プルルル、プルルルル、プルルルルル―――――
もしもし?シズちゃん?うん、俺なんだけどさ。何で勢いよく切ろうとするのさ!酷いよ!?………うん、ごめんねー、そっち行けなくて。仕事でさ、仕事、多分今日はいけない、と思う、よ。ん?様子が変?………シズちゃんには言われたくないね。…はいはい、怒らないでって!俺が悪かった。え?やっぱ変?………なんでもないって!!なにシズちゃん俺のこと心配してるの?うれしー。

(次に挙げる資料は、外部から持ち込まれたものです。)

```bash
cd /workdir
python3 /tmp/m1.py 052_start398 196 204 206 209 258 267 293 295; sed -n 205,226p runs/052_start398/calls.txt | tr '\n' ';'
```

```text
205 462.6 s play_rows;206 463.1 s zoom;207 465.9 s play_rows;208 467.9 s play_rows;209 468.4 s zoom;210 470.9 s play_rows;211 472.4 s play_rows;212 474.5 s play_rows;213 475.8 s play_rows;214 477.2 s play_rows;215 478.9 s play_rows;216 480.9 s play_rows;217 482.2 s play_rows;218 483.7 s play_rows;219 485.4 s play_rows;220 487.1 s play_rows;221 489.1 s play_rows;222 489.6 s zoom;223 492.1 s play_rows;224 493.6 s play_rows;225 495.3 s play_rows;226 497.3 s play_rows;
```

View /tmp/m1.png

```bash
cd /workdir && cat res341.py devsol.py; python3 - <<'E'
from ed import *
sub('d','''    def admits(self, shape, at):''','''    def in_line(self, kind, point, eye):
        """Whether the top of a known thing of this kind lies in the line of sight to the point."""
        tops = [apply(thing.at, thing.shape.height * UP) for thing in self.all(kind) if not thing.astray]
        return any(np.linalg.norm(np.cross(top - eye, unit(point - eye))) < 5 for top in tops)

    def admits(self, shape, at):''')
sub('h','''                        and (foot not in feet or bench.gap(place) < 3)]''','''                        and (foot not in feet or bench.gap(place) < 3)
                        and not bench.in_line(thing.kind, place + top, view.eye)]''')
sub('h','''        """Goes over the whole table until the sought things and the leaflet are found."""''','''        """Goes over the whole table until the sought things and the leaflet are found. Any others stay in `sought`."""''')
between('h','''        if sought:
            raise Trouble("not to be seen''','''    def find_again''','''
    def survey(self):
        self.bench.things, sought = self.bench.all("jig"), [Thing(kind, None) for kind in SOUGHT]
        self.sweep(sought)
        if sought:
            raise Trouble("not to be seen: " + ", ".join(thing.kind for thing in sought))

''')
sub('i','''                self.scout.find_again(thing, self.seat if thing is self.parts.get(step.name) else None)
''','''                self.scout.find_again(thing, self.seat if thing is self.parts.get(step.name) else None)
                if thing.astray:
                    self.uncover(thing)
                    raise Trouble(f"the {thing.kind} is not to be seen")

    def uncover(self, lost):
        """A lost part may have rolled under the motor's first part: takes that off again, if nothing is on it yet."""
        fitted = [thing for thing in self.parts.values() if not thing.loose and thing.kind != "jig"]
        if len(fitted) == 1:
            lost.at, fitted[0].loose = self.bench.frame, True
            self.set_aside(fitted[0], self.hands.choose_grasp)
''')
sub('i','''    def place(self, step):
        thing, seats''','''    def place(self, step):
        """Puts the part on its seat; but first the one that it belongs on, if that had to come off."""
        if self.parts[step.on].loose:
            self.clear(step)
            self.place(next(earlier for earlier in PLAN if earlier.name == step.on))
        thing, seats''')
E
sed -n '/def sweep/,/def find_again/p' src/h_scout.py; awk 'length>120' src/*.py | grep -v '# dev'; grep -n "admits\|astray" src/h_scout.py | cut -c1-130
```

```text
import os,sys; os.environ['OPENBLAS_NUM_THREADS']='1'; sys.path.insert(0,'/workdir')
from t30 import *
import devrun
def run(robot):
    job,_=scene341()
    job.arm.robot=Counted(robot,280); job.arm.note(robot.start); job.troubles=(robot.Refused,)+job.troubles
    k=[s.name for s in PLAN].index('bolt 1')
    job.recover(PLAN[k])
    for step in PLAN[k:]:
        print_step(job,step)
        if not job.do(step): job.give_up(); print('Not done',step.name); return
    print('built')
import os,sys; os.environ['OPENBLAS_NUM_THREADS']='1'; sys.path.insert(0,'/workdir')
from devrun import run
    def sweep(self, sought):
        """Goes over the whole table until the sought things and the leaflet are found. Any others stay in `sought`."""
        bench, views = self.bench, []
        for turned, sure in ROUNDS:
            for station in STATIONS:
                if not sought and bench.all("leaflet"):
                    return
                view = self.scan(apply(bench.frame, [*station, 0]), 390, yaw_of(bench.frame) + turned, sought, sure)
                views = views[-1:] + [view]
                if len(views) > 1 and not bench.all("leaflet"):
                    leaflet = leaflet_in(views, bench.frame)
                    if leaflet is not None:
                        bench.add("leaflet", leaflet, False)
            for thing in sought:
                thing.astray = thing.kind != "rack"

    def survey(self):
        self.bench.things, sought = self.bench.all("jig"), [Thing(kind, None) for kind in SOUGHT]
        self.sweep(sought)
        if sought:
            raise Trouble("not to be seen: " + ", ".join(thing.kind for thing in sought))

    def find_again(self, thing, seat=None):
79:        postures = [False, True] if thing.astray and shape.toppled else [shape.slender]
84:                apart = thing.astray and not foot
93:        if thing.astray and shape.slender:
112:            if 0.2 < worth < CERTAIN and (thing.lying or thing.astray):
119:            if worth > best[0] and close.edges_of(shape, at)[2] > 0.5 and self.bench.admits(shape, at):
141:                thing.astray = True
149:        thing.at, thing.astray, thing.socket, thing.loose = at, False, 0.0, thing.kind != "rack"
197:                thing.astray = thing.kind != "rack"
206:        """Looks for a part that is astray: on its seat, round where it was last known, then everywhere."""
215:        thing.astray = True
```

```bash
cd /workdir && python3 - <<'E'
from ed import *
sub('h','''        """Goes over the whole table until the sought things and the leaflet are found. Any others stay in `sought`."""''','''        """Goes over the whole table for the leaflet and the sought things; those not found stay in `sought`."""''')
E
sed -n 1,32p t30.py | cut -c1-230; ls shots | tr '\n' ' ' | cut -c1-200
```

そんな顔真っ赤にして照れないでよ、俺さ、今すごく幸せなんだけど。……………え?何で分かるかって?…あのねぇ、それ恋人に言うセリフー?何でも分かるよ?だってシズちゃんの恋人なんだしさ、俺。…………………ね、シズちゃん、泣かないでね。
――プツッ、ツーツーツーツーツー
珍しく焦った声を出したシズちゃんを無視してそのまま俺は携帯の電源を切った。
「痛い…な……」
腹を見ると、ずいぶんと血が流れ出ていることに今更ながら気付いた。長くはもたないかなぁ……。そうぼんやり思いながらごろりと横になる。空を見上げると、どんよりとした雲からちらちらと何かが降ってきた。
「雪かぁ……、そういや外に出るときに随分寒かったけ………」
いまはそんな寒さなど感じないほどに、体が徐々に冷え切っているのが分かった。シズちゃん泣くかな?俺のこんな姿を見て、……泣く姿を見れないのが唯一の残念かな、なんてことを思いながら俺は眼を閉じた。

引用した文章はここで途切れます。